Sum of the series formula I need to figure out the sum of the series as quickly as possible in a program given n and k: $$f(n,k)= \frac{\sum_{i=0}^{n-1}f(i,k-1)}{n} $$ and $ f(i,0) =i $ for all $i$.
I did some paper work and brought the solution to $$f(n,k)=\frac{f(n-1,k-1)}{n} + \frac{(n-1)f(n-1,k)}{n}  $$ But I need a closed form solution. Is it possible to give results in O(1) or O( lg n) time (preprocessing is allowed but should not be of the order of O(n^2 ) or O( k^2)).
 A: The solution by Marvis would be really nice if it worked, but the formula for $f(n,1)$ fails when $n=0$, and this propagates to subsequent computation. By the way: although this is implicit in the recursive formula, it would help to specify $f(0,k)=0$ explicitly in the statement of the problem. 
Let's consider only $n\ge 1$ from now on. Then $f(n,1) = \frac12(n-1)$ holds, and 
$$f(n,2) = \frac{1}{2n} \sum_{i=1}^{n-1}(i-1) =\frac{1}{2n} \left\{\frac{n(n-1)}{2}-n+1\right\} 
= \frac{n-3}{4} +\frac{1}{2n} \tag1$$
Using the notation $H_n=1+\frac12+\dots+\frac1{n}$ for harmonic numbers, we find
$$\begin{align}f(n,3) & = \frac{1}{4n} \sum_{i=1}^{n-1}(i-3) + \frac{1}{2n}\sum_{i=1}^{n-1} \frac{1}{i} = \frac{1}{4n} \left\{ \frac{n(n-1)}{2} -3n+3\right\}+\frac{H_{n-1}}{2n}
\\ &= \frac{n-7}{8} +\frac{3}{4n}+\frac{H_{n-1}}{2n} \end{align} \tag2$$
This brings an unpleasant realization: if we could compute $f(n,3)$ in $O(1)$, then the same could be done for the harmonic numbers. I looked around for algorithms for computing $H_n$ and found  this discussion.
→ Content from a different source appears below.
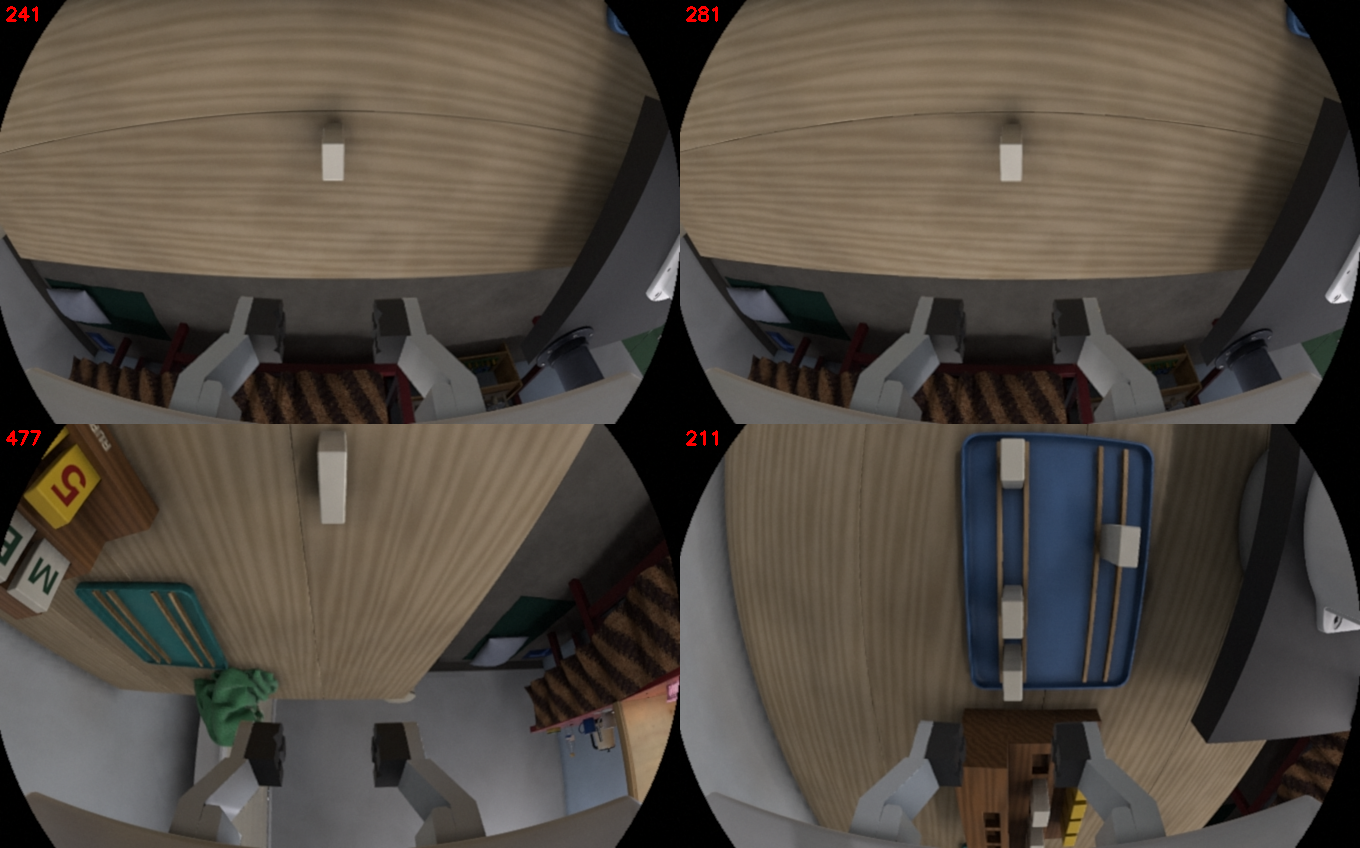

Did not read carefully, but maybe it can be optimized to $O(\lg n)$.  
Moving forward, we encounter the sums of $H_{n-1}/n$. A superficially(?) similar concept is hyperharmonic numbers, defined by $H_n^{(1)}=H_n$ and  $H_n^{(r)}=\sum_{i=1}^n H_n^{(r-1)}$ when $r\ge 2$. The formula by Conway and Guy (e.g., here) tells us that $r$ adds very little complexity:
$$H_n^{(r)} = \binom{n+r-1}{r-1}(H_{n+r-1}-H_{r-1}) \tag3$$
Unfortunately, $n$ in the denominator of $H_{n-1}/n$ does not allow the hyperharmonic numbers to appear, as far as I can tell.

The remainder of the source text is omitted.